Sorprende mucho comprobar que se organizaron tantas expediciones, algunas en tiempos más o menos recientes...

- Las últimas conocidas datan de mediados del siglo XVIII. Después de esa fecha, con la influencia de la Ilustración y luego con el positivismo científico, la inexistencia de San Borondón quedó fuera de duda. Sin embargo, en los siglos XV, XVI y XVII fueron muchísimas las expediciones que se organizaron. Conocemos algunas con cierto lujo de detalle y otras con datos muy escasos. Algunas que no pretendían más que satisfacer la curiosidad y otras con ambición conquistadora. Incluso en 1721 las instituciones oficiales trataron de descubrir la isla como medio desesperado de superar una gravísima crisis socioeconómica.
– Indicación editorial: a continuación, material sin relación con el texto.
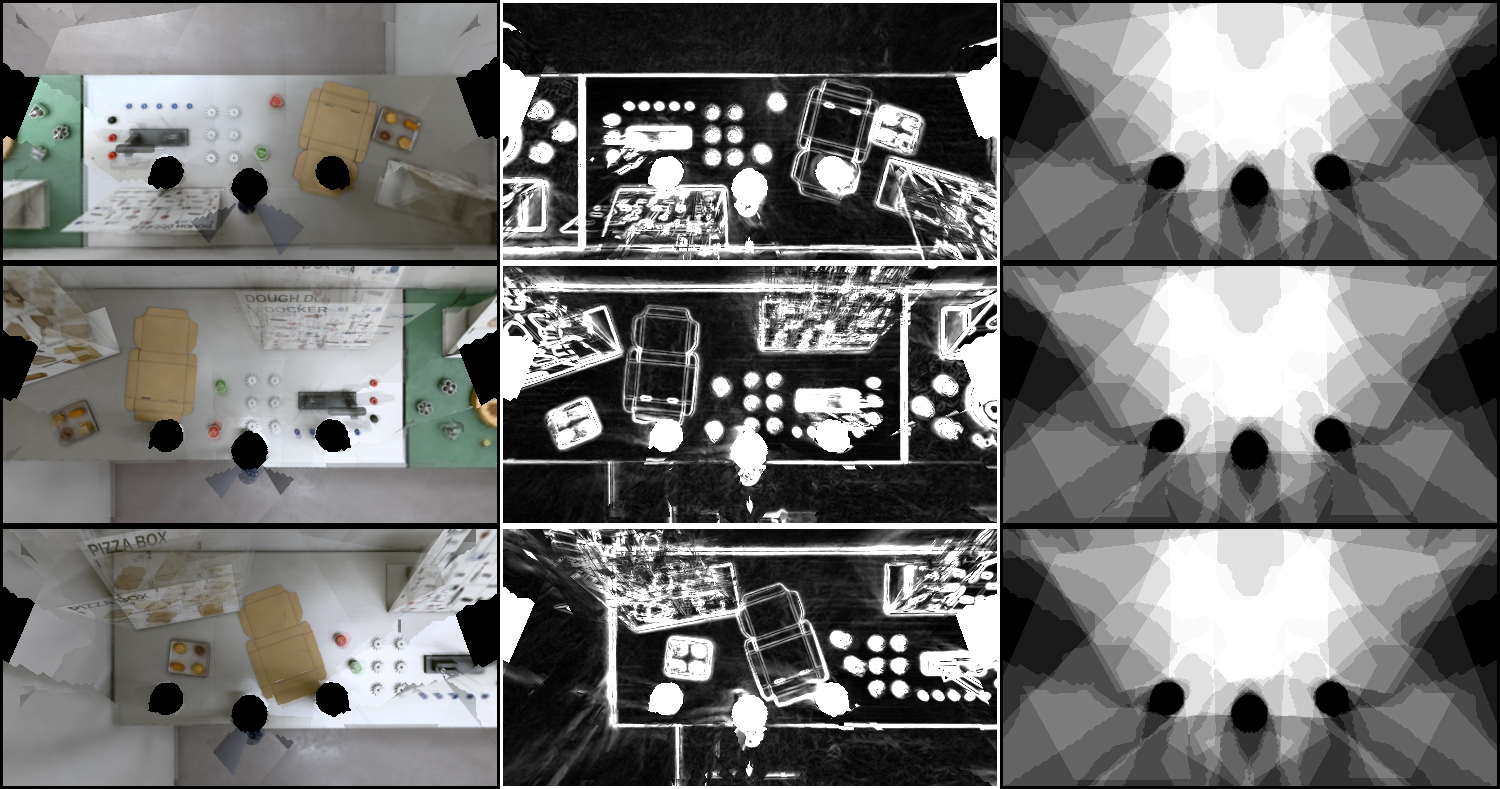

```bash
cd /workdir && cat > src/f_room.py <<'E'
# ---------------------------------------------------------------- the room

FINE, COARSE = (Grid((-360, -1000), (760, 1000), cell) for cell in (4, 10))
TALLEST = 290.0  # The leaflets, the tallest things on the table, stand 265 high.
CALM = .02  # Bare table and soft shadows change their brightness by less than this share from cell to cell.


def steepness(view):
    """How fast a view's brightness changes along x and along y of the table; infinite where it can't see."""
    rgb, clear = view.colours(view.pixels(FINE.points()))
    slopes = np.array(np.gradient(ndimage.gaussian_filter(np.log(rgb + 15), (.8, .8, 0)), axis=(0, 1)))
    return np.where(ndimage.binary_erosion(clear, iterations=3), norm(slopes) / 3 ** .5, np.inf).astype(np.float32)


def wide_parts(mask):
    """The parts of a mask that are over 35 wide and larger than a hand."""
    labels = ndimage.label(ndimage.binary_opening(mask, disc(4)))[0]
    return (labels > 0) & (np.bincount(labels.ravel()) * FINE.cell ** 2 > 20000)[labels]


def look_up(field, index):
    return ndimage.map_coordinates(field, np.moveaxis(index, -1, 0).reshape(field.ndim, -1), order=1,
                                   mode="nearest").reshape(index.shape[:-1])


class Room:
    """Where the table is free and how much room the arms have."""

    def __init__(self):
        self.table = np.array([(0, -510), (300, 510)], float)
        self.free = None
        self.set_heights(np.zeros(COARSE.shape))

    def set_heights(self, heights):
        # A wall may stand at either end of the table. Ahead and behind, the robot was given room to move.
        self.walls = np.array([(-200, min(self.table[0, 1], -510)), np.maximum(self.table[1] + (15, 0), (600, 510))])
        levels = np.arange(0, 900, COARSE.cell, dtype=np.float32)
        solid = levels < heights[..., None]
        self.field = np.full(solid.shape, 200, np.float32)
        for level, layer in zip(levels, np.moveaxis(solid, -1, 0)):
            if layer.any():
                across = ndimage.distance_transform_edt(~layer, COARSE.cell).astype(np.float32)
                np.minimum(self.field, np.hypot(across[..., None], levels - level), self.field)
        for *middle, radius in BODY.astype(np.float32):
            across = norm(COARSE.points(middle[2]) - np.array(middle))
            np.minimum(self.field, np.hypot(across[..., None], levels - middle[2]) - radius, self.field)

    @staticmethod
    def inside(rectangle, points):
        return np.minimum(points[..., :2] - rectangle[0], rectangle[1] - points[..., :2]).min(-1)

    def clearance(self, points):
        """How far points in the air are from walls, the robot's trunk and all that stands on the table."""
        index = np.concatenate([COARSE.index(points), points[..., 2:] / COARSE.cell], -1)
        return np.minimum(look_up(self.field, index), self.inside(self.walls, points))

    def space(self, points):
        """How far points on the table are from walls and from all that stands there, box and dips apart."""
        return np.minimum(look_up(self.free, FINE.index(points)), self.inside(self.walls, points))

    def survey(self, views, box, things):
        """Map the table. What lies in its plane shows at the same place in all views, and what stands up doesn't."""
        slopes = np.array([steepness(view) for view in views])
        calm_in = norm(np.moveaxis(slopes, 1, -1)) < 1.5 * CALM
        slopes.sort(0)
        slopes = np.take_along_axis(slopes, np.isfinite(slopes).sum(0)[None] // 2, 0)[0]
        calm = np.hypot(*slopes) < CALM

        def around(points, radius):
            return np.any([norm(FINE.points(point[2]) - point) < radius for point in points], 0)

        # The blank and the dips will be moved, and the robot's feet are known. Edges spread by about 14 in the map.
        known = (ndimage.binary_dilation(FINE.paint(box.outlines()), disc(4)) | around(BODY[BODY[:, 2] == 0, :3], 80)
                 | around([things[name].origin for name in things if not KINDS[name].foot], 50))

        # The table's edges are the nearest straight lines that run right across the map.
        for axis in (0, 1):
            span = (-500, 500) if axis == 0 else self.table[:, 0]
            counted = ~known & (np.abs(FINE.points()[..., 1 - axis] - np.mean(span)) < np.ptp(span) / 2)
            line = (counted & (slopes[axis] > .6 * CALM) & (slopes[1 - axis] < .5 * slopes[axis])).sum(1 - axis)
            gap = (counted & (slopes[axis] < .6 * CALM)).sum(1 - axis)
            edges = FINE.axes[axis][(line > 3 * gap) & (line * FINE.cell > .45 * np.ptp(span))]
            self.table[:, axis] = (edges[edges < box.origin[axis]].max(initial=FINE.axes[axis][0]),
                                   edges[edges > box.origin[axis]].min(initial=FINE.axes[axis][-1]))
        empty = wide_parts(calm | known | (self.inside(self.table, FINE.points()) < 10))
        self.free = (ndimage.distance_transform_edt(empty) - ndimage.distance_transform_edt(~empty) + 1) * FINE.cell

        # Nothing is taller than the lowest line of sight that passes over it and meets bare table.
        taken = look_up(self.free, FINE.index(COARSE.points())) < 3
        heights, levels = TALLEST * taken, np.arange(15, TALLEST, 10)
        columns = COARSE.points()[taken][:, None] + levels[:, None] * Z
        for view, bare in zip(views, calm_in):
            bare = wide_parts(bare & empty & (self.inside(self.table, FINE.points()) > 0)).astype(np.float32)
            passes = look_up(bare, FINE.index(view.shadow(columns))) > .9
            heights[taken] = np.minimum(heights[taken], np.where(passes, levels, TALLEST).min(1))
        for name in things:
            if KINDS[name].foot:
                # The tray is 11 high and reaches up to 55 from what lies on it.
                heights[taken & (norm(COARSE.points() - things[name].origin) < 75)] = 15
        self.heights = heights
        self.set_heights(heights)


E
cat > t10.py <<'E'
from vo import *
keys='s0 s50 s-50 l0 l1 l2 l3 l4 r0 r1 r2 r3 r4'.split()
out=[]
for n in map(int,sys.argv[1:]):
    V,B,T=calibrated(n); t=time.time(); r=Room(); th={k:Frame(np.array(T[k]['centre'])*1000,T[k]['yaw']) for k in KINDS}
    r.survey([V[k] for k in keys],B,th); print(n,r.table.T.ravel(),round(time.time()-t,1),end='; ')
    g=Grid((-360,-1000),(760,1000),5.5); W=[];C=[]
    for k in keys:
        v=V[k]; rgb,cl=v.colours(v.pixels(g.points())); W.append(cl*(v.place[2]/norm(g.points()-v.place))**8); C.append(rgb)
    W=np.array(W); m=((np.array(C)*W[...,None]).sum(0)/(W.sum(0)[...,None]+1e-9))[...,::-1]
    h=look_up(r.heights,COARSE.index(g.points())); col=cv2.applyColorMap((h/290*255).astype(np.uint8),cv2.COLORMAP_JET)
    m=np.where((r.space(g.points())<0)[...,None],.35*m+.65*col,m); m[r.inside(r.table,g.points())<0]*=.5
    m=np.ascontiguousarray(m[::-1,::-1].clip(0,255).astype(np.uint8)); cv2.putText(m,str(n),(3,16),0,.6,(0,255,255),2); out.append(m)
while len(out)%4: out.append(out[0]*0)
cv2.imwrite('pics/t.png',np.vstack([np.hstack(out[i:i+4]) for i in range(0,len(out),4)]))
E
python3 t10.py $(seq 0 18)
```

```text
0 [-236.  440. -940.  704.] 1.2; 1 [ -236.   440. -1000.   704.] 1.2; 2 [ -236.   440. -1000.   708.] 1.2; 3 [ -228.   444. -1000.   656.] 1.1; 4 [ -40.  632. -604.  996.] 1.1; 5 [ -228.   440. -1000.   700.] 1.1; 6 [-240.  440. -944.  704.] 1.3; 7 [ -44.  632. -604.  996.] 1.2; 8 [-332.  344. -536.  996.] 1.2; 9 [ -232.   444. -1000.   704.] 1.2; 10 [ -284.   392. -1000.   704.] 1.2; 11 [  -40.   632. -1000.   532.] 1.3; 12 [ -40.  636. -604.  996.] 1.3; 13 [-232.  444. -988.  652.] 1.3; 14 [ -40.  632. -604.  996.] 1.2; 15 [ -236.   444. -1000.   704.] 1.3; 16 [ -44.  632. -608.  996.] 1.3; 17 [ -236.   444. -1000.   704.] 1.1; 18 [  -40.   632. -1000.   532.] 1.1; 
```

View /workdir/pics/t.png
San Borondón sigue apareciendo. Usted y Poggio en un libro dedicado al asunto, publican incluso fotos tomadas con móviles. ¡Se resiste a desaparecer!, aunque cueste ser testigo de sus apariciones.

- La imagen de San Borondón ha sido captada infinidad de veces con las técnicas propias de cada momento: con dibujos en los siglos pasados, con fotografías desde la década de 1950, en vídeo en 2003, y, por supuesto, con teléfono móvil. Era cuestión de tiempo. Hay que tener en cuenta que San Borondón es un fenómeno óptico que se produce en el horizonte cuando confluyen determinadas condiciones atmosféricas. Por eso hay temporadas en las que se ve con más frecuencia y años en que no se ve. La única forma de que San Borondón deje de aparecer es el cambio climático, así que ya tenemos un motivo más para luchar contra él.

¿Qué se encontrará el público en su charla?

- Se encontrará con un repaso de los mapas en los que ha aparecido San Borondón a lo largo de la historia, pero este repado no servirá más que como hilo conductor porque lo que se pretende es dar una visión general de los aspectos más fascinantes del mito desde el punto de vista de la historia, la etnografía, la ciencia, el arte... Me gustaría que los asistentes salieran de la charla con una idea clara de lo que es San Borondón, una isla que está en la frontera entre la realidad y la fantasía. Luego cada uno tendrá que decidir por sí mismo desde qué lado de esa frontera prefiere contemprarla.